Tak Ada yang Lebih Tulus (Nokia 3310, GA Hape Pertama)



Sumber : Google
Berbagi dan menginspirasi
Sore ini tak seperti biasanya, Mas Rian mengajakku ke Café Bambu. Dia diam saja di perjalanan, aku heran dengan tingkahnya, ada masalah apa lagi dia? Bahkan tidak ada seloroh dan candaan sama sekali.
Setiba di café, kami sama-sama diam. Aku mencoba menyelam dalam pikirannya. Ada apa dengan lelaki yang yang ada di depanku? Kenapa dia terlihat pendiam dan sangat murung? Biasanya jika ada masalah, dia selalu menceritakannya padaku, meminta pendapat dan solusi, bahkan dia memintaku untuk menceritakan hal-hal konyol untuknya.

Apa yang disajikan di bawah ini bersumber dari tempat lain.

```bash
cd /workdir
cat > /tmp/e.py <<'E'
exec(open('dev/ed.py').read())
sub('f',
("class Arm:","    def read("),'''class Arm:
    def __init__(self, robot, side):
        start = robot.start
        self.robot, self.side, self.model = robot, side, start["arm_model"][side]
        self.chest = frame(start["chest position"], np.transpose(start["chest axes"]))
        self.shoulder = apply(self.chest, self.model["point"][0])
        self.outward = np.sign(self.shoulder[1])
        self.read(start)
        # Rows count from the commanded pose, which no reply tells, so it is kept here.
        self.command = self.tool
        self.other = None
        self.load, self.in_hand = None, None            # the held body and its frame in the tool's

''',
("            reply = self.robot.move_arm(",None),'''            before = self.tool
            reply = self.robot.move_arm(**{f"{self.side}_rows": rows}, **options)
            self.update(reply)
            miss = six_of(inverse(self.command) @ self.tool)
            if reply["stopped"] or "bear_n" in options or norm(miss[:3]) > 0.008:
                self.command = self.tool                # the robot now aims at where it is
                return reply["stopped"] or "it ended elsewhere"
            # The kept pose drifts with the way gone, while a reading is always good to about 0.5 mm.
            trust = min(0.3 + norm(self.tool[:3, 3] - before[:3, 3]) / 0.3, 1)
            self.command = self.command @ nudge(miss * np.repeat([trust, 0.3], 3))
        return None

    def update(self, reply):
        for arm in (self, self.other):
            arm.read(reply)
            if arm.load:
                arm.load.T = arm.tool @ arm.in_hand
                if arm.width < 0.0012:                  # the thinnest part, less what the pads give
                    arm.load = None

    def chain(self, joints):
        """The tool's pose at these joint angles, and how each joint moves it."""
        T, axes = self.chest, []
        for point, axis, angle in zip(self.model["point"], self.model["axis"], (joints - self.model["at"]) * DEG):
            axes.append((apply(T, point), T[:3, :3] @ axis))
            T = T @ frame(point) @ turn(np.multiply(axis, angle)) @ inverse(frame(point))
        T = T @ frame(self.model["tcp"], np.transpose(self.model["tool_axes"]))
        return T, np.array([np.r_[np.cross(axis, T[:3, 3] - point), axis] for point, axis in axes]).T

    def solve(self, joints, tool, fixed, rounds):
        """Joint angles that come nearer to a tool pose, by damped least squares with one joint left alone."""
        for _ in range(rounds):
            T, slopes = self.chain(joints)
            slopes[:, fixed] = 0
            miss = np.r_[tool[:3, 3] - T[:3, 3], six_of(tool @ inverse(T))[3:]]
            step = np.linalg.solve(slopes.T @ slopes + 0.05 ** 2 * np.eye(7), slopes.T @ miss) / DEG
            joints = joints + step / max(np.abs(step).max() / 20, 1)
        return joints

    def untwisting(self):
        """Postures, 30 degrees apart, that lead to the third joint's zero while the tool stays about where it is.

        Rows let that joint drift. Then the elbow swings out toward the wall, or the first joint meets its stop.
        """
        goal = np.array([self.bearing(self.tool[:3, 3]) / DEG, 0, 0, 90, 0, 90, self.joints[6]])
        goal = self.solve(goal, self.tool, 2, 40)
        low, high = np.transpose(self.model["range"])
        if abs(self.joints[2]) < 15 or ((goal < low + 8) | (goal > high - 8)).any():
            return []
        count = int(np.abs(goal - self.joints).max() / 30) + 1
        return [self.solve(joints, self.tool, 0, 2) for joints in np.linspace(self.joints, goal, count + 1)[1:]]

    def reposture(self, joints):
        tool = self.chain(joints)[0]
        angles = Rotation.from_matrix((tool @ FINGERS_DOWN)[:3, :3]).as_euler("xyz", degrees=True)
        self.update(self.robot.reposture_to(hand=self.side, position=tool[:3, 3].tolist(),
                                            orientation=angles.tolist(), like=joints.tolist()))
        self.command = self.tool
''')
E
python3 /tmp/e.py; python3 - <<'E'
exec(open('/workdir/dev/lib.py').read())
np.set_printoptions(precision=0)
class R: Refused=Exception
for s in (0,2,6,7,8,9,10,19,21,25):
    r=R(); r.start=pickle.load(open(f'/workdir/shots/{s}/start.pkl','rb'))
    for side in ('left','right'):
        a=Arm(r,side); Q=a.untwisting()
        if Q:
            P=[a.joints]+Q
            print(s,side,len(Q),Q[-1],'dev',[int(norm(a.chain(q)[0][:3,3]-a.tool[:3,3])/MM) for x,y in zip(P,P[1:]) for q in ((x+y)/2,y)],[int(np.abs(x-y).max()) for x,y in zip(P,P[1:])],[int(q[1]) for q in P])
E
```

“Bid, aku mau ke Kalimantan!” ucap Mas Rian tiba-tiba ketika pelayan menyajikan pesanan kami.
“Ke Kalimantan? Ninggalin aku?”
“Kamu gak akan sendirian kok! Kamu kan bisa SMS-an ma aku!” Senyum menghiasi wajahnya.
“Aku kan gak punya hape, Mas!”  Aku tak bisa menutupi kesedihan yang terpancar dari wajahku. Ya, aku juga tak ingin ditinggal Mas Rian, seperti Rama yang meninggalkanku tanpa kabar.
“Hape ini milikmu!” kata Mas Rian sambil memberikan handphone Nokia 3310 kepadaku.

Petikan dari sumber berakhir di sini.